The purchase also gave Dominion access to Telergy’s customers in education and government, two markets that Dominion had wanted to enter.

The 5-year-old sister company to Dominion Power has seen its plans for expansion accelerate with the implosion in the telecom sector.

“We had this strategy set up prior to the industry collapsing. What [the collapse has] done for us is it’s enhanced our approach and enabled us to have a bigger footprint than we would have,” Kamper said. “But you could see some of the handwriting on the wall even back then. You could see that there would be excess.”

The strategy works for lower-tech facilities, too.
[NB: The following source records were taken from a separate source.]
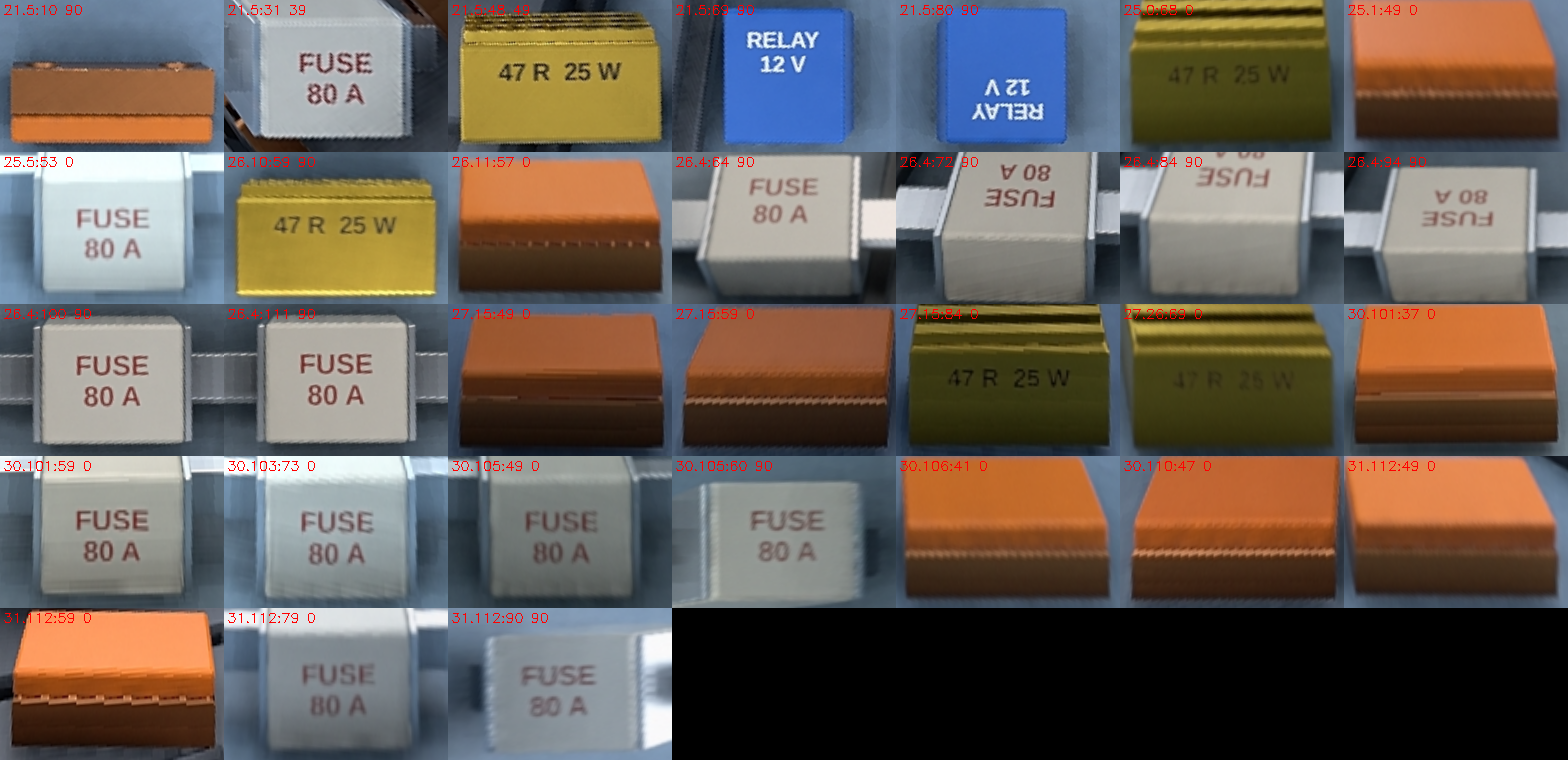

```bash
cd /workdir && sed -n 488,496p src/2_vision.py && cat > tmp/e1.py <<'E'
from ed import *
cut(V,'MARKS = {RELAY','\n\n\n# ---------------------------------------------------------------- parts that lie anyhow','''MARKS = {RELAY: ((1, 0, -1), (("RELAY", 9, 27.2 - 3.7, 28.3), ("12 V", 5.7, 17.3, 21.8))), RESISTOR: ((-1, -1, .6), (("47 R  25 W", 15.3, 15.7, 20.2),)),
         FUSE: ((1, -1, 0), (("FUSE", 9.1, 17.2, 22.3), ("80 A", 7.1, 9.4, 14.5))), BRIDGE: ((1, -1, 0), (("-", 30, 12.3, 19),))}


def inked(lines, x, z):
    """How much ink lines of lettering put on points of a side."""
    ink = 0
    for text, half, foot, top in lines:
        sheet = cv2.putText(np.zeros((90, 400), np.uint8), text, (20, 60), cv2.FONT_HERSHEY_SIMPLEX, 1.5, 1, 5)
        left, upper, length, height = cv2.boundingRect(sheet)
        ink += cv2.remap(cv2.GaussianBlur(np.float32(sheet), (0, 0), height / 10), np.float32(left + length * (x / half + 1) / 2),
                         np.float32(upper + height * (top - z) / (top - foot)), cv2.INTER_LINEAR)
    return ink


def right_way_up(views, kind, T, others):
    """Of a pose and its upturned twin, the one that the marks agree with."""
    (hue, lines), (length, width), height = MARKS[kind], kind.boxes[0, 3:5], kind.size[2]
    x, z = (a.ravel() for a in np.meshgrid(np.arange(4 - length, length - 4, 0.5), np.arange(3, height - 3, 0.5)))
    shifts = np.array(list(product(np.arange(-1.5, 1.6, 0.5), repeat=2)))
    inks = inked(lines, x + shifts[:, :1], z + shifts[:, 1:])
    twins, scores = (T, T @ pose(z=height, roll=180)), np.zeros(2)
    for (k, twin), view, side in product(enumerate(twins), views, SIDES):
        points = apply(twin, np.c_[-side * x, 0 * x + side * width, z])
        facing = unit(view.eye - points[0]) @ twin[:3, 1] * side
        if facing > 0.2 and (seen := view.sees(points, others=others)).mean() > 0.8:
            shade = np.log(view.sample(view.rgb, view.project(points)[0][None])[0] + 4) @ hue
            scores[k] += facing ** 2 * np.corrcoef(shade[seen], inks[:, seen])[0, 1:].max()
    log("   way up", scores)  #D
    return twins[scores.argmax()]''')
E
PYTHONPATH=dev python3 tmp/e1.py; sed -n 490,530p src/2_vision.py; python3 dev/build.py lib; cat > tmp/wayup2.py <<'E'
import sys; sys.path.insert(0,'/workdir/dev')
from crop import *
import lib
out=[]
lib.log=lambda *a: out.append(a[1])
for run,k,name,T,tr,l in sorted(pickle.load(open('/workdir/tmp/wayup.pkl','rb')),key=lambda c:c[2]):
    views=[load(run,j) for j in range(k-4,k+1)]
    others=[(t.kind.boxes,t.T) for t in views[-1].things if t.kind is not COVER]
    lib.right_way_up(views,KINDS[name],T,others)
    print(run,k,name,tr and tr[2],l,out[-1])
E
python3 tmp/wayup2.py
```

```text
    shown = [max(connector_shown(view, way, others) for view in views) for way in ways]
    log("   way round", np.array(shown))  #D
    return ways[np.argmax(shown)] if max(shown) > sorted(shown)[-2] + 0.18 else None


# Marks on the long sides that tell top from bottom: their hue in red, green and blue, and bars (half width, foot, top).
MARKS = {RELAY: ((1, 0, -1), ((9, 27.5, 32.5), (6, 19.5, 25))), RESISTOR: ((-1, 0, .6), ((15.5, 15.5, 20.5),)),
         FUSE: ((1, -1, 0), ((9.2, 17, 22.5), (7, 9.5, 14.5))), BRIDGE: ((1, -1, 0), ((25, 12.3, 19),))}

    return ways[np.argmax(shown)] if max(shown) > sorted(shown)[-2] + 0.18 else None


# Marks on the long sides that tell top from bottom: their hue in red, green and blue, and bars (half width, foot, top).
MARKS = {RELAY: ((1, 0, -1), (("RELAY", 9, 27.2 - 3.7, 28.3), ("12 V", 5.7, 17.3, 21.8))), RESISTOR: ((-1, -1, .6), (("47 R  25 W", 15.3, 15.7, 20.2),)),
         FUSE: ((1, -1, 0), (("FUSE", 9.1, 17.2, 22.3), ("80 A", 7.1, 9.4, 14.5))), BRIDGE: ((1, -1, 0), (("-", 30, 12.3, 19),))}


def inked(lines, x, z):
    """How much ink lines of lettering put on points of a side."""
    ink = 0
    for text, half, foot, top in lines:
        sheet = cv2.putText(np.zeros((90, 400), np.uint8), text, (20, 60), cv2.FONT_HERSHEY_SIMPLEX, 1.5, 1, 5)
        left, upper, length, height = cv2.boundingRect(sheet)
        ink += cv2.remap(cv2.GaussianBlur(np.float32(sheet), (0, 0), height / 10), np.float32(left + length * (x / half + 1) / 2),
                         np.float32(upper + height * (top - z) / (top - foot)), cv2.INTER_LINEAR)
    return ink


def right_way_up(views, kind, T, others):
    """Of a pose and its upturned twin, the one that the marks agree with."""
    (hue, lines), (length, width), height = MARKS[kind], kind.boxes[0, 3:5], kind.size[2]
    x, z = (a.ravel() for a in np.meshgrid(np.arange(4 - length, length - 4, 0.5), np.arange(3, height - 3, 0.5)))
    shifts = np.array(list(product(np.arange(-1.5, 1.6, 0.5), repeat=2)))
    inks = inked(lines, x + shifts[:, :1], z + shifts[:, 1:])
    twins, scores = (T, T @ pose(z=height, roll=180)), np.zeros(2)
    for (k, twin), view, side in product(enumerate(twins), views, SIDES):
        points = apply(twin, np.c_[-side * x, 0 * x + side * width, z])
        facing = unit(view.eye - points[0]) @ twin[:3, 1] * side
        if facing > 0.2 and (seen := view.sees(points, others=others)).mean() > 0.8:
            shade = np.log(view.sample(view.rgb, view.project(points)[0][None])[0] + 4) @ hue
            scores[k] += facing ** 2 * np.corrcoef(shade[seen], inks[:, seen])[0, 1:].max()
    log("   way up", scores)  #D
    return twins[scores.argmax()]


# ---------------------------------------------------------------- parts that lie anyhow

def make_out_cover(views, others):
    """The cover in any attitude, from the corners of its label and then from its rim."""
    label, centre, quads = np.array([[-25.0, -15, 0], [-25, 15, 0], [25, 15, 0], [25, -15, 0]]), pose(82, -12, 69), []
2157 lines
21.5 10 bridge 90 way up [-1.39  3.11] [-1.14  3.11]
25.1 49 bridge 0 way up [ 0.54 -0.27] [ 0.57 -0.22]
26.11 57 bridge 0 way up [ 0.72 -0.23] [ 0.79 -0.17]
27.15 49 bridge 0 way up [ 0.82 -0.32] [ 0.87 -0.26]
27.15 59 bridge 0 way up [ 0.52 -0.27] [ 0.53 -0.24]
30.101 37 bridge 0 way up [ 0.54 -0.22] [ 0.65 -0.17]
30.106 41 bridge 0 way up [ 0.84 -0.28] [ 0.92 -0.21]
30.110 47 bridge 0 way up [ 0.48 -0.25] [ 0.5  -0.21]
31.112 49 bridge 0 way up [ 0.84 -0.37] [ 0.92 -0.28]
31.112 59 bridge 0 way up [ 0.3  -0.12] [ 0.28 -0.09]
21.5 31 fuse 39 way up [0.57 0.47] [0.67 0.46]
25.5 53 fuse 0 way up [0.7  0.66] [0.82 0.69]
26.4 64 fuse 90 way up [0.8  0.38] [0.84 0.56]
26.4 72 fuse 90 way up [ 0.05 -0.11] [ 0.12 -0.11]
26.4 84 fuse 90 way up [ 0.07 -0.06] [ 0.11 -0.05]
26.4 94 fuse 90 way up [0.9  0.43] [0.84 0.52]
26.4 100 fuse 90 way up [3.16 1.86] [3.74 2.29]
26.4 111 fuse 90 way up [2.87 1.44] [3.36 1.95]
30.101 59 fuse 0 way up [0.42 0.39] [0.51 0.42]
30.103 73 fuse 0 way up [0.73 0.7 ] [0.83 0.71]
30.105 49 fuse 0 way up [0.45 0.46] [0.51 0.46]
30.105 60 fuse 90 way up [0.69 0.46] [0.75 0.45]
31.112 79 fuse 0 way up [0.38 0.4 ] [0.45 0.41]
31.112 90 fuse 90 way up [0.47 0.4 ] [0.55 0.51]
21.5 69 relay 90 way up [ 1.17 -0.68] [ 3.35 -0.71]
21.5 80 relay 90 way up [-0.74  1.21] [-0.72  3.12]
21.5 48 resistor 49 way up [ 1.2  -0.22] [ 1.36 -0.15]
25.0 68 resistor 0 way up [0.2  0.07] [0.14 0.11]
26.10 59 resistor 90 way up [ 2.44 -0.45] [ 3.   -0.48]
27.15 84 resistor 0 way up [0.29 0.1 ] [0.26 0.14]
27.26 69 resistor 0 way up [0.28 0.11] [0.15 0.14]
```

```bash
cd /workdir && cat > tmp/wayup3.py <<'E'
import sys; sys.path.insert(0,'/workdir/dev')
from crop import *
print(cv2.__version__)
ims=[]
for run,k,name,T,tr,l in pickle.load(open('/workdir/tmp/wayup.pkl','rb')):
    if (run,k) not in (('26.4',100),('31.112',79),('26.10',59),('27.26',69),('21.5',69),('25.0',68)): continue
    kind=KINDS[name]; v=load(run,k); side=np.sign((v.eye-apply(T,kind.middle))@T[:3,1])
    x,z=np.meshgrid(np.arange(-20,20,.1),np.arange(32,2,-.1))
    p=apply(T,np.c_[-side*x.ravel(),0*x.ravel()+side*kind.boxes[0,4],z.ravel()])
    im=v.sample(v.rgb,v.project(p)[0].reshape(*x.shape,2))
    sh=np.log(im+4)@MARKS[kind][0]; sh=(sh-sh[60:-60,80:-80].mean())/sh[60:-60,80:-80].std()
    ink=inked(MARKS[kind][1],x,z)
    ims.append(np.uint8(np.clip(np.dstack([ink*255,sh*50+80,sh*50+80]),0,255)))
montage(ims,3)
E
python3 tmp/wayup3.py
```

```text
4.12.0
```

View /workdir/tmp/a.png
ReturnBuy Inc., an Ashburn, Va., firm that takes consumer electronics that customers have returned to stores and sells them either through e-Bay or directly on its Web site, set up a processing center in Columbia, S.C., using a warehouse it is leasing from the Dillard’s department store chain.

Columbia is a UPS parcel hub, making the location idea, said ReturnBuy’s chief executive officer, Walt Shill. The company set up touch-screen computers loaded with proprietary software to convert the warehouse into the processing center.

“We probably spent 20 percent of what it would have cost us to go and do it” from scratch, Shill said. “There are a lot of empty warehouses around, but finding one that has the right layout, the right location and the right logistics is extremely hard. We gutted this thing and made it an intelligent warehouse. It’s a warehouse wired for e-commerce. It’s wired directly into the Internet.”